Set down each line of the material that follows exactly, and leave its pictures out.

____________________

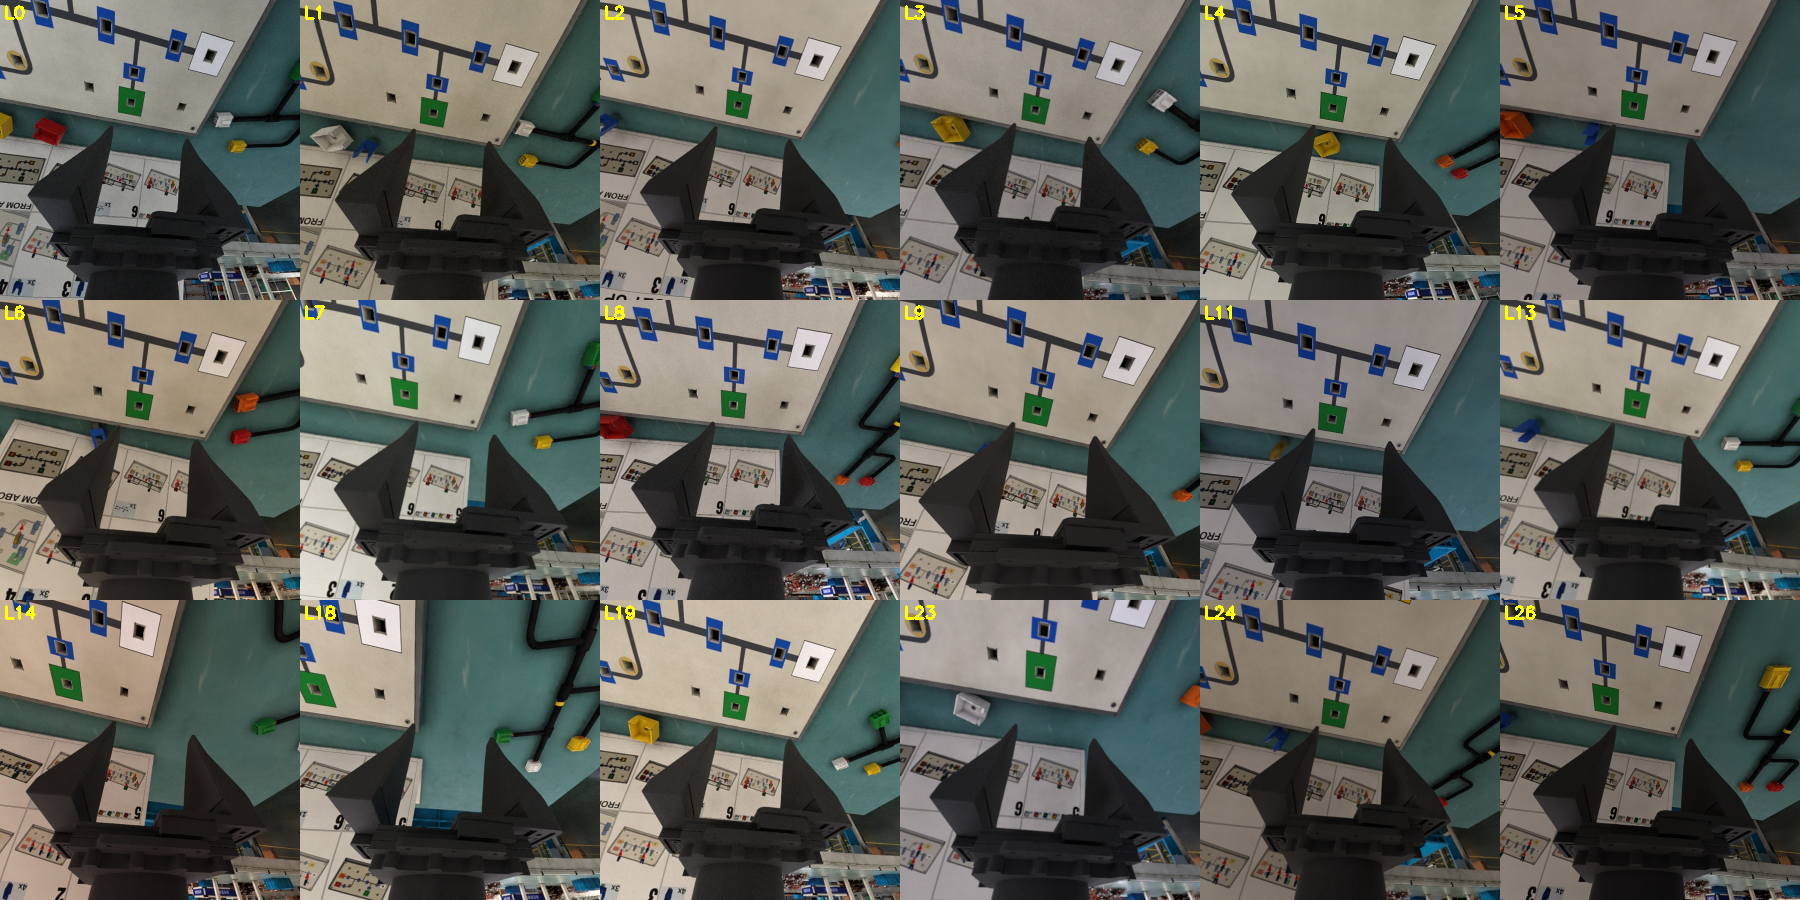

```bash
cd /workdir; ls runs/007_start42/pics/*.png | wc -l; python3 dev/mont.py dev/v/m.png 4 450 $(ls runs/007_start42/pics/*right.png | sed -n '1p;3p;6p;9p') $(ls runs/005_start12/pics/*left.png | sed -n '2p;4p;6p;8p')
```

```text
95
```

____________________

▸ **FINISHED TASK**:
```bash
cd /workdir; ls runs/007_start42/pics/*.png | wc -l; python3 dev/mont.py dev/v/m.png 4 450 $(ls runs/007_start42/pics/*right.png | sed -n '1p;3p;6p;9p') $(ls runs/005_start12/pics/*left.png | sed -n '2p;4p;6p;8p')
```

```text
95
```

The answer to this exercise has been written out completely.